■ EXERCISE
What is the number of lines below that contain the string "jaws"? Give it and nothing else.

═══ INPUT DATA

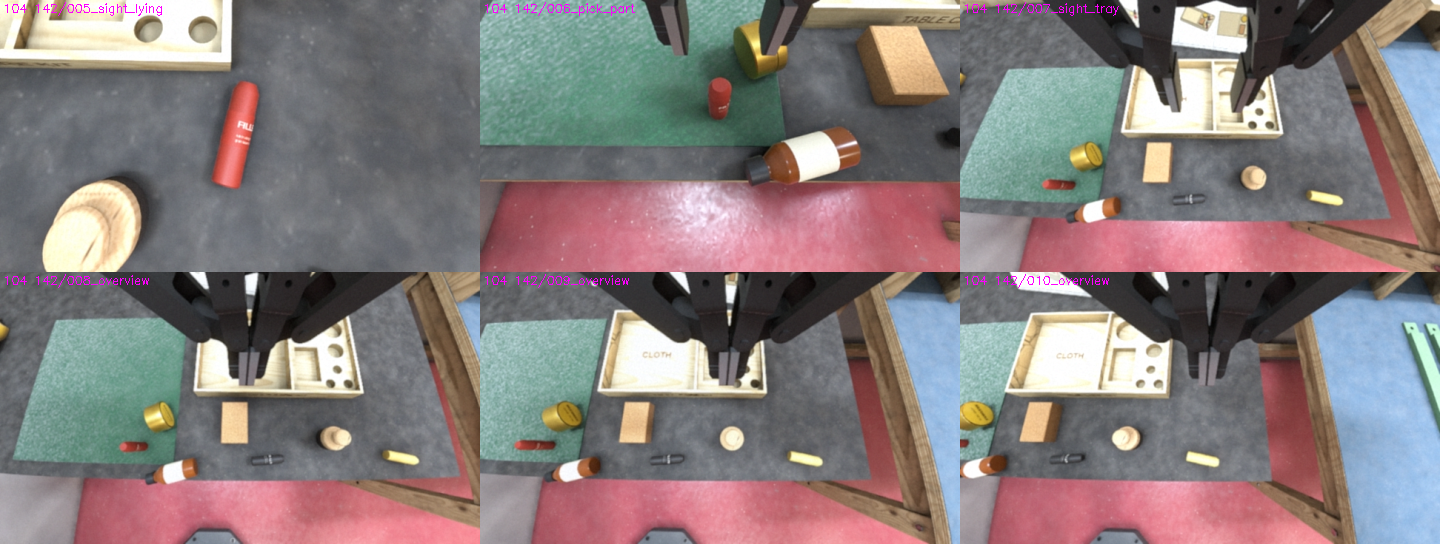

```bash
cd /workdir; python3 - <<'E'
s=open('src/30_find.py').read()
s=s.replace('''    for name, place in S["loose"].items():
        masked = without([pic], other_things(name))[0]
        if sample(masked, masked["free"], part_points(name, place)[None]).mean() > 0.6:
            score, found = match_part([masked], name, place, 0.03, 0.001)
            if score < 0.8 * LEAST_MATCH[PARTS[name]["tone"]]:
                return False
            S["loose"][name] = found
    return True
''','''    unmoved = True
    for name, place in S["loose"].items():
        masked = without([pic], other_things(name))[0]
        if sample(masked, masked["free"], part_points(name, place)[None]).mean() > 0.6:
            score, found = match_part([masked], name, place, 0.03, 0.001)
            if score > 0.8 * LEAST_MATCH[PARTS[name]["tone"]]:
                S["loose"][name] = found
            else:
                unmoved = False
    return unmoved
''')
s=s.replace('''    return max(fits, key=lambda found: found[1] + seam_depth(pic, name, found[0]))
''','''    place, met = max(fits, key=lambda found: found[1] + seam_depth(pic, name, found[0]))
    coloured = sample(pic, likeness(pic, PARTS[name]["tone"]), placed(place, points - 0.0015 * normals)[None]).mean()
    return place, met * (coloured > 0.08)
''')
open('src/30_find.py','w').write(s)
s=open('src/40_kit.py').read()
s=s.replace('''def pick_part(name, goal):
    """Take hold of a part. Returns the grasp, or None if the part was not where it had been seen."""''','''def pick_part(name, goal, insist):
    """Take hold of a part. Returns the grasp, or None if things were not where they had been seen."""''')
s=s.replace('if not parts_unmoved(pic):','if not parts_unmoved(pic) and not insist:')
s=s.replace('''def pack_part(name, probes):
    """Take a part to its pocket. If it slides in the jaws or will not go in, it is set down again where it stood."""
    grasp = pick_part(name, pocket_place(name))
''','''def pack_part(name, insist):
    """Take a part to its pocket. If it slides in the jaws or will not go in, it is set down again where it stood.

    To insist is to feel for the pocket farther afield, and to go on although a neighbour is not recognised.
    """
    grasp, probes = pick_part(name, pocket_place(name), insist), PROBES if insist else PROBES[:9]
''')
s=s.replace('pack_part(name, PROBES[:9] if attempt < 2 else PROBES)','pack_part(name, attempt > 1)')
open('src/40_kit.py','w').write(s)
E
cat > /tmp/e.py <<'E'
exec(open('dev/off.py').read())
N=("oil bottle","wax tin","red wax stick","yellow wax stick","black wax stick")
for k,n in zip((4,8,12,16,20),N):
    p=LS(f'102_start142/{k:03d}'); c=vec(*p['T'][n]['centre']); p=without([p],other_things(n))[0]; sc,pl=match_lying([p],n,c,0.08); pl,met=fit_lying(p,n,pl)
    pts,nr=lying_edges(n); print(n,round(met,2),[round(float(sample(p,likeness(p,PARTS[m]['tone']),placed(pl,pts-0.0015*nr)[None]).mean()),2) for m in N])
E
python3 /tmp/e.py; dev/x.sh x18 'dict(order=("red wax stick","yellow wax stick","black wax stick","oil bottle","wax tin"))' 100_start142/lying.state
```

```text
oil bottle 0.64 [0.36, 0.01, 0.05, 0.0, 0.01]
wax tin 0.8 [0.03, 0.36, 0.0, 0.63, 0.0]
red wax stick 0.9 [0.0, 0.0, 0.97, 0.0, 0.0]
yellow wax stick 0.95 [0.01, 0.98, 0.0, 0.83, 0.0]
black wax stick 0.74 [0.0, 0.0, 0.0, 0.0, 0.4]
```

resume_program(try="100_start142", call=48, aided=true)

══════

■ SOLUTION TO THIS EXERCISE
2